Assistant Professor in Theatre Performance [Research-Creation] We seek an interdisciplinary artist-scholar with demonstrated expertise in performance research-creation. Applicants must have significant creative-critical output and experience teaching from one or more of the following areas: practice-based research; expanded dramaturgy; creative-critical/performative writing; experimental performance ethnography; multi-modal output; and archive-based practices.
Assistant Professor in Theatre Performance [Performance-Making] We seek an interdisciplinary, contemporary performance maker with expertise and significant output in one or more of the following areas: live art; devised/postdramatic theatre; social practice; post-studio practice; art intervention; digital/multimedia; extended reality; immersive/site specific; expansive choreographic practice; and/or design-led creation.
Review begins December 15, 2021.
For more information, application instructions, and deadlines, please see our employment page .
At the School for the Contemporary Arts, we study performance as a worldmaking art practice; as a frame for encountering the past, present, and future; and as open questions we ask through rigorous studio experimentation: What can performance do? Why make performance now? What new forms can performance take within a contemporary context? What is the future of live performance? At SCA, we empower students to collaborate across disciplines, become versatile artists, and expand the field of live art.

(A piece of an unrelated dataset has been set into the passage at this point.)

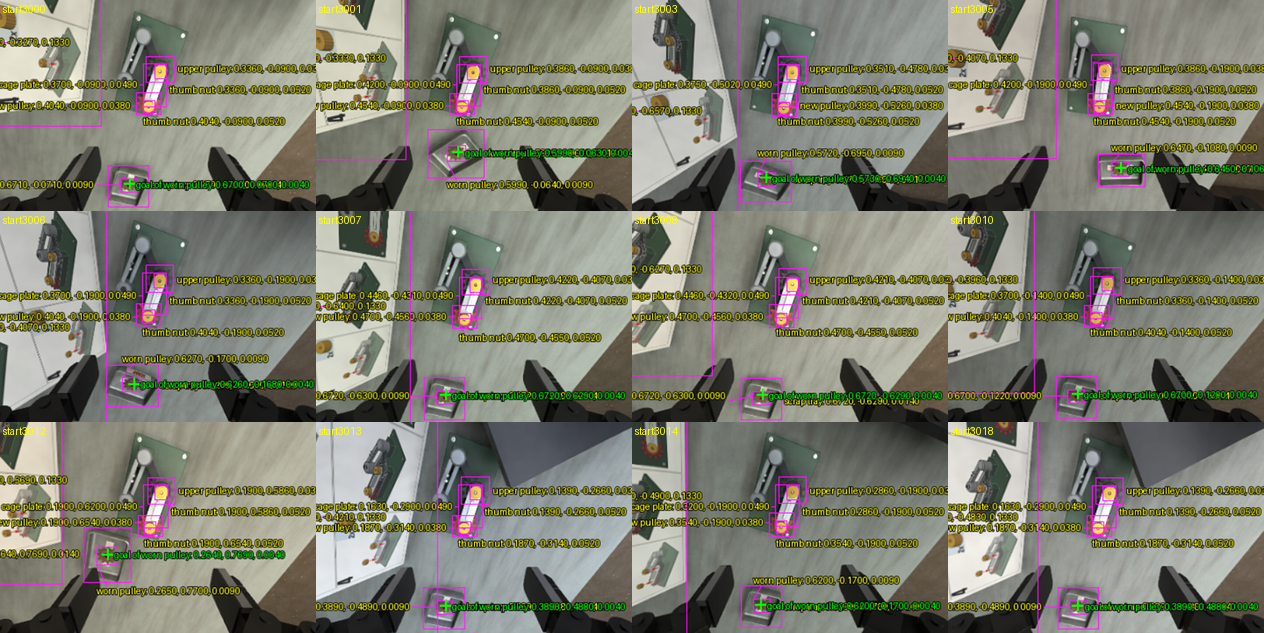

We encourage applications from individuals with a strong commitment to justice, anti-racism, equity, diversity, and inclusion; as well as a commitment to advancing safe, sustainable, and humane working practices within diverse communities, and in personal art and teaching practices. Candidates should have the ability to work effectively, flexibly, collaboratively, and ethically in an interdisciplinary environment. We particularly encourage applicants who identify as members of communities underrepresented in sound and music, performance and theatre, contemporary art, and higher education.